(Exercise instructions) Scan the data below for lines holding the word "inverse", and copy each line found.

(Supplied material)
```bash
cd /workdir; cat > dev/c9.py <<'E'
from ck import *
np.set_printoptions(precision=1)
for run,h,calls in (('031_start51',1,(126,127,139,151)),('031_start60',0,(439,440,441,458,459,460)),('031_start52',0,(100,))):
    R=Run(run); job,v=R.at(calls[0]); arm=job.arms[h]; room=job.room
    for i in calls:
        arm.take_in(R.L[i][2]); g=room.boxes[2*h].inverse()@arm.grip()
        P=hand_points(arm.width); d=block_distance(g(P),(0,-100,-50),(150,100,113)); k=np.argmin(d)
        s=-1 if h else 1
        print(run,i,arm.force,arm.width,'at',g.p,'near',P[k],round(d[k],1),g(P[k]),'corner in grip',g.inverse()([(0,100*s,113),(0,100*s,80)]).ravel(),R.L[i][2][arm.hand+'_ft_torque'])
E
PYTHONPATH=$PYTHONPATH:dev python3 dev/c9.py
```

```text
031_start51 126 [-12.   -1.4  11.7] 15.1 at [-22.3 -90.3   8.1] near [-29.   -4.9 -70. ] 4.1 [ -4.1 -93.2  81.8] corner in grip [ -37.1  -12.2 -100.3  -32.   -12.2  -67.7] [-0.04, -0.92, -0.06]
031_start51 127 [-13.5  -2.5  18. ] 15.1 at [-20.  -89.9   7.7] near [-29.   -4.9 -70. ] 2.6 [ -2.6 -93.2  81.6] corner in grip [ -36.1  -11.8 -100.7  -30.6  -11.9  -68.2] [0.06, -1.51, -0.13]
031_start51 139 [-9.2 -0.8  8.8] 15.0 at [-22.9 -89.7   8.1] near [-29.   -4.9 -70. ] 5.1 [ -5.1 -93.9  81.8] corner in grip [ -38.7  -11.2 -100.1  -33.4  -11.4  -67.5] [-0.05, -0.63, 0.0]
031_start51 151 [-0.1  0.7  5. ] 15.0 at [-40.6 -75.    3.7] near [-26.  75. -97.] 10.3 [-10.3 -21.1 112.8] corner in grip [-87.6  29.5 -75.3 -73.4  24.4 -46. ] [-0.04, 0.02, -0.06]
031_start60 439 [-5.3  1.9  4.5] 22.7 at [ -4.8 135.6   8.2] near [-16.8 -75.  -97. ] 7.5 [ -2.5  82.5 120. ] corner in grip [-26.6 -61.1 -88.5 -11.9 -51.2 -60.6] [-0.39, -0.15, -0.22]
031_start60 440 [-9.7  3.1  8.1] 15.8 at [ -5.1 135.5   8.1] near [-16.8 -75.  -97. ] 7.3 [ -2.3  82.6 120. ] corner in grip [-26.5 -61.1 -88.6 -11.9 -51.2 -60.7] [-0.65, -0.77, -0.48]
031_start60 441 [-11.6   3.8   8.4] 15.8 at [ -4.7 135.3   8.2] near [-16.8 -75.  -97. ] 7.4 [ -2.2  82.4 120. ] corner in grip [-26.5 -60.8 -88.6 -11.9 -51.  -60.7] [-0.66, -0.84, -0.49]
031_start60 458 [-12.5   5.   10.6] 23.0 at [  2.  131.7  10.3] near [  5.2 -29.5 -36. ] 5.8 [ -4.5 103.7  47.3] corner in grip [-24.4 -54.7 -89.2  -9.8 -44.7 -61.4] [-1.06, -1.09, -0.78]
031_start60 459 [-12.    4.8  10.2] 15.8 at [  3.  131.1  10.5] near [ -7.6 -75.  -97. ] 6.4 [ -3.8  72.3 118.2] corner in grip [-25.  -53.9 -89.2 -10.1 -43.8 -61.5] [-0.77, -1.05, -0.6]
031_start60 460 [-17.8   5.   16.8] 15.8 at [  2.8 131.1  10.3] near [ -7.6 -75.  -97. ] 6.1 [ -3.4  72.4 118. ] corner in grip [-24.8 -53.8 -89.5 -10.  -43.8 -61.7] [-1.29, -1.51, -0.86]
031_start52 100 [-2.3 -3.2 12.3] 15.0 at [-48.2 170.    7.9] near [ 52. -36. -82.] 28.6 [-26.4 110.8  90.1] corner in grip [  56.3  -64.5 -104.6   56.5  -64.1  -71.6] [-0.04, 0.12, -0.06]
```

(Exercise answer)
        arm.take_in(R.L[i][2]); g=room.boxes[2*h].inverse()@arm.grip()
        print(run,i,arm.force,arm.width,'at',g.p,'near',P[k],round(d[k],1),g(P[k]),'corner in grip',g.inverse()([(0,100*s,113),(0,100*s,80)]).ravel(),R.L[i][2][arm.hand+'_ft_torque'])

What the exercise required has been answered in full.